O corpo de Leo foi jogado para trás, batendo na parede. 'Raja, o que—'
'O que você fez com a minha mulher?!' Raja rosnou, respirando com dificuldade. A cara dele queimava de raiva, os olhos pegando fogo. 'Como ousa tocar nela… tirá-la de mim?!'
Ele avançou de novo, dando outro soco. Leo tentou bloquear, revidar, mas Raja era mais rápido, mais forte, e movido pela vingança. O soco não era só ciúme, era a fúria de uma perda reprimida há muito tempo.
'Chega!'
Alina correu entre eles, o corpo dela parando entre os dois homens.

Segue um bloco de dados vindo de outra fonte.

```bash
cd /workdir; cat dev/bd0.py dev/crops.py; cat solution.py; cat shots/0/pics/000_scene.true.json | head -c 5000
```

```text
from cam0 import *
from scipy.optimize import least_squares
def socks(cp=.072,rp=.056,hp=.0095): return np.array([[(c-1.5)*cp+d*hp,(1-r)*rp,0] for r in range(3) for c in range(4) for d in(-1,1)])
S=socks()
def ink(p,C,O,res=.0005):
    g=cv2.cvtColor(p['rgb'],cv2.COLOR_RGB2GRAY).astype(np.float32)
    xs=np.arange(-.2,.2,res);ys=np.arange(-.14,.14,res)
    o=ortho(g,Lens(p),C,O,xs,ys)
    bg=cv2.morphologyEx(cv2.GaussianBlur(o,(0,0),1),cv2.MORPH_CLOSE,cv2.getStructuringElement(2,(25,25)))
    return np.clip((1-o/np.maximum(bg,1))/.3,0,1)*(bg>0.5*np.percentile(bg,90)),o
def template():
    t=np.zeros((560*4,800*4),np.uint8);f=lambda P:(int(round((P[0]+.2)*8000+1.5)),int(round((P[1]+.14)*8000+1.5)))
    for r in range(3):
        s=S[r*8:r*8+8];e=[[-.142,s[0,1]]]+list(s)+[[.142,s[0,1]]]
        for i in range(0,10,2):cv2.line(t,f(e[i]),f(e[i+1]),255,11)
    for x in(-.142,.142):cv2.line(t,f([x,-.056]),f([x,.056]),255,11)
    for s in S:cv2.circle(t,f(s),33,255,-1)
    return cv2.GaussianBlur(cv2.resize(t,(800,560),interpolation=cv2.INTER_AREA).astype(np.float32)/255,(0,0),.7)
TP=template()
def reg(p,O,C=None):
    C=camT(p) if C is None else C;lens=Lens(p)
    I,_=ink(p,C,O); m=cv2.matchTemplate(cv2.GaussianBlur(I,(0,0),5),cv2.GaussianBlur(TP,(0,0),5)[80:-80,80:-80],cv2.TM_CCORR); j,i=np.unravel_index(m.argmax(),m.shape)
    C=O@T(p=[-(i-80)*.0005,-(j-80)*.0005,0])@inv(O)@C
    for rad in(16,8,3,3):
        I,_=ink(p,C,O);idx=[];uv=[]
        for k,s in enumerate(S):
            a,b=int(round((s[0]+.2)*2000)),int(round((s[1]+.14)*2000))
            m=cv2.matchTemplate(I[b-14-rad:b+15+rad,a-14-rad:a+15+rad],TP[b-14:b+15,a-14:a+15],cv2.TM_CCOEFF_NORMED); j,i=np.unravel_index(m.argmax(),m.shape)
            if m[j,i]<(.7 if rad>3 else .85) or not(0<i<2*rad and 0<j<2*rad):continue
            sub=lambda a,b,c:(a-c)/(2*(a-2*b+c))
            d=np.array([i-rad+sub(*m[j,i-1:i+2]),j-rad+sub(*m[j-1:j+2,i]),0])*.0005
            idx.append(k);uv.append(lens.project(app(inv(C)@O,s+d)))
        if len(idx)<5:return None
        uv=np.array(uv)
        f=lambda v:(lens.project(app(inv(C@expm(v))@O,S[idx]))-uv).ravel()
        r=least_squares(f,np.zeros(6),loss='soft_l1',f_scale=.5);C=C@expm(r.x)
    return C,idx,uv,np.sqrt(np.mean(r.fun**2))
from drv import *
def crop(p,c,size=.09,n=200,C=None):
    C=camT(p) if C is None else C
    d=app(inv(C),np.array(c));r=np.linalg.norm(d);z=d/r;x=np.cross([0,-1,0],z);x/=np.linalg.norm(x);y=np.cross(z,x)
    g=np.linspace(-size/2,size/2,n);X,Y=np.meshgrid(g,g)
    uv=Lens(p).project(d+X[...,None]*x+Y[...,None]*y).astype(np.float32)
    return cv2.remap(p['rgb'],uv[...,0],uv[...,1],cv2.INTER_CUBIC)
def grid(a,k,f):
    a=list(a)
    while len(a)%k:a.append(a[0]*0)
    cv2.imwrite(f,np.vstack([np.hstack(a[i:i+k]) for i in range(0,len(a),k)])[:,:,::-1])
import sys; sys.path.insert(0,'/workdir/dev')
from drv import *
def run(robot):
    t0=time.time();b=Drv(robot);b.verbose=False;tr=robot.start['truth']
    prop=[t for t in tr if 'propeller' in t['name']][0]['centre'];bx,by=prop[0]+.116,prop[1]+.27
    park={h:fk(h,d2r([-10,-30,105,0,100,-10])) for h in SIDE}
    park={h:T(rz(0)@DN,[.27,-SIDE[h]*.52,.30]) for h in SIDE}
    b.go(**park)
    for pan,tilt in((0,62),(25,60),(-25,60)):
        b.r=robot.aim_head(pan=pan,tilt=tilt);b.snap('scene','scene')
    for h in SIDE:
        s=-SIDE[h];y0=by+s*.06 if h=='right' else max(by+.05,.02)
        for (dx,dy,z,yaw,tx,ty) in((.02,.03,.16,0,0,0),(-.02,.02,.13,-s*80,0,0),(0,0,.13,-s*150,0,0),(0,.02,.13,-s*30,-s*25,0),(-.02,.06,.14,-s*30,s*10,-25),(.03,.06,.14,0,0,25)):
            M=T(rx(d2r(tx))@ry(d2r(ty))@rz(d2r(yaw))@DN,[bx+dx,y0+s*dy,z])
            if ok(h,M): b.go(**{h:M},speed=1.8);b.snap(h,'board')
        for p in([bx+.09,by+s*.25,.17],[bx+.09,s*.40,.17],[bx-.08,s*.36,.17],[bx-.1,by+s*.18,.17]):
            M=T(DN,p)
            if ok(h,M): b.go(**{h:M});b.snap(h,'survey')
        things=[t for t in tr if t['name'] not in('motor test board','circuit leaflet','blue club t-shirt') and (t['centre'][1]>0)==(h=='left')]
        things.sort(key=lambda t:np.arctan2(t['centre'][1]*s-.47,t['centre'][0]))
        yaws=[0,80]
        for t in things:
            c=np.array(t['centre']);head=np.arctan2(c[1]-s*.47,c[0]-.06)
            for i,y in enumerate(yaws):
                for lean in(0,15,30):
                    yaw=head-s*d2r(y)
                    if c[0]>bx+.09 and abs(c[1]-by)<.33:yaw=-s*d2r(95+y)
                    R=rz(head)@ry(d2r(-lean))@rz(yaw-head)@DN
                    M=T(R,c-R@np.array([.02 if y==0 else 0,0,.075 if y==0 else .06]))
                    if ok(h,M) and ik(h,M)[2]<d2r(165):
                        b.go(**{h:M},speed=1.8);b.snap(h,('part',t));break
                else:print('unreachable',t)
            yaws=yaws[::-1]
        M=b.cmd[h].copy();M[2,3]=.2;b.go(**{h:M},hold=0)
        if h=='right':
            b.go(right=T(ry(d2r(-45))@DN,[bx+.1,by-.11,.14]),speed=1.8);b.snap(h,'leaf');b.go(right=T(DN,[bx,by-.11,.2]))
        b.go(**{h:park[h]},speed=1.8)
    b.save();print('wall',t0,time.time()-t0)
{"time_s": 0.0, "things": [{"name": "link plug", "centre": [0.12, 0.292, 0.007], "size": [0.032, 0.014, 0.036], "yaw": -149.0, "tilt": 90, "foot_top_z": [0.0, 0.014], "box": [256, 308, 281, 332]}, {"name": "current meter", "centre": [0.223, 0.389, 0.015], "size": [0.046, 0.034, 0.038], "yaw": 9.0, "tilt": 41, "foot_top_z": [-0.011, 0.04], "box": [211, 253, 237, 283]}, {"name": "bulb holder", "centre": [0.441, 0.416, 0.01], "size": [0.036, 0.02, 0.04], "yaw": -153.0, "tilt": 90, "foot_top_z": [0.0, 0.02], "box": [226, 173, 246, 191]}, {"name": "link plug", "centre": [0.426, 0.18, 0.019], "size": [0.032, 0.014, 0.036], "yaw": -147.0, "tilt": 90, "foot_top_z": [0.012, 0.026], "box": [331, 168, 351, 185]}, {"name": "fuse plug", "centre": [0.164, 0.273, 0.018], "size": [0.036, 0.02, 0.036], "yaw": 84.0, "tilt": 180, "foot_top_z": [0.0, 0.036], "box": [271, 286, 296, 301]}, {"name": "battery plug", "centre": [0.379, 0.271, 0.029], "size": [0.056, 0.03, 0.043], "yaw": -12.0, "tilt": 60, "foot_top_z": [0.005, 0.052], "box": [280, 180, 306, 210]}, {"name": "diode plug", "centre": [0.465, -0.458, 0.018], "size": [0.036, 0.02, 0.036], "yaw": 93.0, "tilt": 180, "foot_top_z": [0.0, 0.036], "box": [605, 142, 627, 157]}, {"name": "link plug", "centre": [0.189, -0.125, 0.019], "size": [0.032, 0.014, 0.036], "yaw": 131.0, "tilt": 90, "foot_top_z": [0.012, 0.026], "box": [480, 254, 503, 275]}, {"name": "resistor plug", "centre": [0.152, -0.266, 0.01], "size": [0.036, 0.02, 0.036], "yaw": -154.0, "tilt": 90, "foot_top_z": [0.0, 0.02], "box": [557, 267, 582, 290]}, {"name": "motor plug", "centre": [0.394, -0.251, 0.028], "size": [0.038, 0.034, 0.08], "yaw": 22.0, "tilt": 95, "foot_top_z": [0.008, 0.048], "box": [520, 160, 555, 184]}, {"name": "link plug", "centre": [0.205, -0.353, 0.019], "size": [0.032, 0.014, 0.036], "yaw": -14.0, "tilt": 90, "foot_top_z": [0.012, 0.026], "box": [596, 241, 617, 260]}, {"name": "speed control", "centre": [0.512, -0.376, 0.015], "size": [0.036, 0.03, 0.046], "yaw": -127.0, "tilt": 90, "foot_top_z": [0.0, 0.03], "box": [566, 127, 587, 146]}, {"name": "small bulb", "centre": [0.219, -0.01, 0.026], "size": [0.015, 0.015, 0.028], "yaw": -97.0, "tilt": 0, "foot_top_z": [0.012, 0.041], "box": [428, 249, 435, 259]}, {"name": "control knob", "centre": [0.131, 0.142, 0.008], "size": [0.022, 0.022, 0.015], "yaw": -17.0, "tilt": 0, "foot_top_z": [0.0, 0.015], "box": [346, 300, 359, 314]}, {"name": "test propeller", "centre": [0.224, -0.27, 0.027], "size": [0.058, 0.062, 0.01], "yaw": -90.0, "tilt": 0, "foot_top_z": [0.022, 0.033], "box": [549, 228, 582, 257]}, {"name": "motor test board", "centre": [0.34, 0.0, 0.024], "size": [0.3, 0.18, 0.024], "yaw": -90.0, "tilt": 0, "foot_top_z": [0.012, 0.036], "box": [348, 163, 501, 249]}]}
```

'Raja, para!' Lágrimas encheram os olhos dela. 'Leo não tem culpa… Eu que escolhi ir embora. Eu… eu pedi para ele me tirar de tudo isso.'
Raja congelou por um momento. O peito dele subia e descia, como se estivesse segurando uma tempestade. Mas as palavras de Alina foram como uma adaga no coração.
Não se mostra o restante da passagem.